I think laziness is the correct diagnosis.

There are only 8 beasts in the MM that are CR3 or above, and 4 are dinosaurs and 1 is aquatic. If a player or DM wanted enforce a simple theme like "Forest Druid" the options above CR 2 are exactly zero.

It is not as if it is difficult to stat an even bigger bear or an even bigger wolf or crocodile smaller than the huge CR 5 example. It only takes a small amount of effort and space, or perhaps a paragraph or two describing how to do so instead.

Segev
2023-04-19, 12:53 AM
I think laziness is the correct diagnosis.

There are only 8 beasts in the MM that are CR3 or above, and 4 are dinosaurs and 1 is aquatic. If a player or DM wanted enforce a simple theme like "Forest Druid" the options above CR 2 are exactly zero.

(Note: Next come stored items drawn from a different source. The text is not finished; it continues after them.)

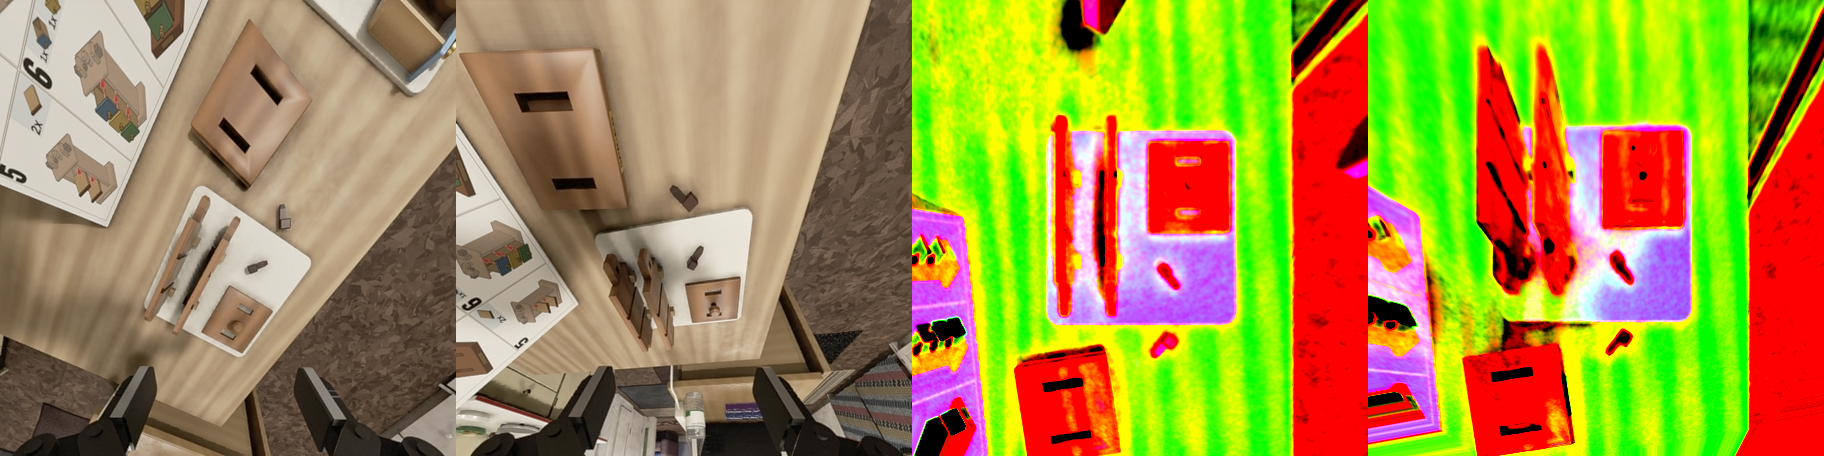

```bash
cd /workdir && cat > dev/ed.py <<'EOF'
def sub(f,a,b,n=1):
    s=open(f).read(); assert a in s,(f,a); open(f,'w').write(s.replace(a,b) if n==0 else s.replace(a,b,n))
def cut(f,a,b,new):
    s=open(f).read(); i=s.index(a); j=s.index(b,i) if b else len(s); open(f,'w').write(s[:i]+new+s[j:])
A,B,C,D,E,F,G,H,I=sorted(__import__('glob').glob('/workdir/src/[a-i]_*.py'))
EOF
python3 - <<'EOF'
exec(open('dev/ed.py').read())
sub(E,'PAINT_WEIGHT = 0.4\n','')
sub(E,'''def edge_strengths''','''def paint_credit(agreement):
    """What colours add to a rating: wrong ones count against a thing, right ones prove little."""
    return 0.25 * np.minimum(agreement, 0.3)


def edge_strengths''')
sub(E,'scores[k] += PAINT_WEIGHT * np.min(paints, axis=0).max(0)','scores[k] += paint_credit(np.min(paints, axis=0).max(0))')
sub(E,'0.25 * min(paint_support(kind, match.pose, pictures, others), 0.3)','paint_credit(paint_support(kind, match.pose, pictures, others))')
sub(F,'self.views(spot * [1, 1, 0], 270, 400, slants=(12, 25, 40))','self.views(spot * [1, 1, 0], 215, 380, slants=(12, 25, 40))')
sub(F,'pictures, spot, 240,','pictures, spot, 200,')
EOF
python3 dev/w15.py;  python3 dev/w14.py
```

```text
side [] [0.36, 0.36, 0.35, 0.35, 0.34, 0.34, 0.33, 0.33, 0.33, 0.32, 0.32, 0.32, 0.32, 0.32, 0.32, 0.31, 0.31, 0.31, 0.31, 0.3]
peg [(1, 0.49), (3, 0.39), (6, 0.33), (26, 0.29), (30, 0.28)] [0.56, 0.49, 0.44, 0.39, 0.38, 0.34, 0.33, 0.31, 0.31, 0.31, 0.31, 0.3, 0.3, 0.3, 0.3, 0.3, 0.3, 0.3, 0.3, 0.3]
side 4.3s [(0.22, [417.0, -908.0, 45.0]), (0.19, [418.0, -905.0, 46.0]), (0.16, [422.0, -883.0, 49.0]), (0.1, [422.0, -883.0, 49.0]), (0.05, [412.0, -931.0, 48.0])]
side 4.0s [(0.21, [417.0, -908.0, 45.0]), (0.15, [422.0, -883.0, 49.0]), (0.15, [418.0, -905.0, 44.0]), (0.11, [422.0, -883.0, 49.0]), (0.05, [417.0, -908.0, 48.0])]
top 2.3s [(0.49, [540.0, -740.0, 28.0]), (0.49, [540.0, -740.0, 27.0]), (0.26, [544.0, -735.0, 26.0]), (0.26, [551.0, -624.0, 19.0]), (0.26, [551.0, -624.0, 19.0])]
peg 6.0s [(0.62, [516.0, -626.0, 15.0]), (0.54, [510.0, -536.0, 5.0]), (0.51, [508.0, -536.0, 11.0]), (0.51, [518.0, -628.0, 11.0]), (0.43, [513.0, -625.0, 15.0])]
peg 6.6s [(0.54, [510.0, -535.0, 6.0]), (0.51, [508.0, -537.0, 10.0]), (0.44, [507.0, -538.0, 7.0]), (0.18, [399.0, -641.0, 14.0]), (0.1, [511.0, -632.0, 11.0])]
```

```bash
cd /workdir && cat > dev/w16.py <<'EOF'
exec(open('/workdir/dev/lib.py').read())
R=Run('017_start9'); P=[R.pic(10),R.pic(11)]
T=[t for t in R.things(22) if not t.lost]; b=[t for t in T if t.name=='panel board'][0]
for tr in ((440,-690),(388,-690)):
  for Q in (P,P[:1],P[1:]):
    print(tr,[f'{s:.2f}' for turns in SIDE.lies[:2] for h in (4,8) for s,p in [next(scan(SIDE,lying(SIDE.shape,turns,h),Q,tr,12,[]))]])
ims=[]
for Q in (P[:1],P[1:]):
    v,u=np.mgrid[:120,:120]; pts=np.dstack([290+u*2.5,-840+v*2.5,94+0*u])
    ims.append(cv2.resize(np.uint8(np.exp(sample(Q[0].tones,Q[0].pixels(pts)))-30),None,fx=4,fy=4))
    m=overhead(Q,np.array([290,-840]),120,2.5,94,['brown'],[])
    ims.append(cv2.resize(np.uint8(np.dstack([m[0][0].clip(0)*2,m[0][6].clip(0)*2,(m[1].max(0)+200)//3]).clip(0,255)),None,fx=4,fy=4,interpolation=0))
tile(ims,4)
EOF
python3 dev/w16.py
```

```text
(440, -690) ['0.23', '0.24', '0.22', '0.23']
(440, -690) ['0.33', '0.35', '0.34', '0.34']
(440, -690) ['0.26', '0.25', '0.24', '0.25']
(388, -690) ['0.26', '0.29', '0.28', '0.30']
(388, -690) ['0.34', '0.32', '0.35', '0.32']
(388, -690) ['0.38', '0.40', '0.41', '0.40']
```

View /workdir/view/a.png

It is not as if it is difficult to stat an even bigger bear or an even bigger wolf or crocodile smaller than the huge CR 5 example. It only takes a small amount of effort and space, or perhaps a paragraph or two describing how to do so instead.

The guidelines are in the DMG. I had a thread a few weeks ago where I built bears up to CR 6. I put more effort into it than necessary to try to make them more interesting than must pure increased damage and hp, but increasing damage and hp directly is a perfectly valid way to push CR higher.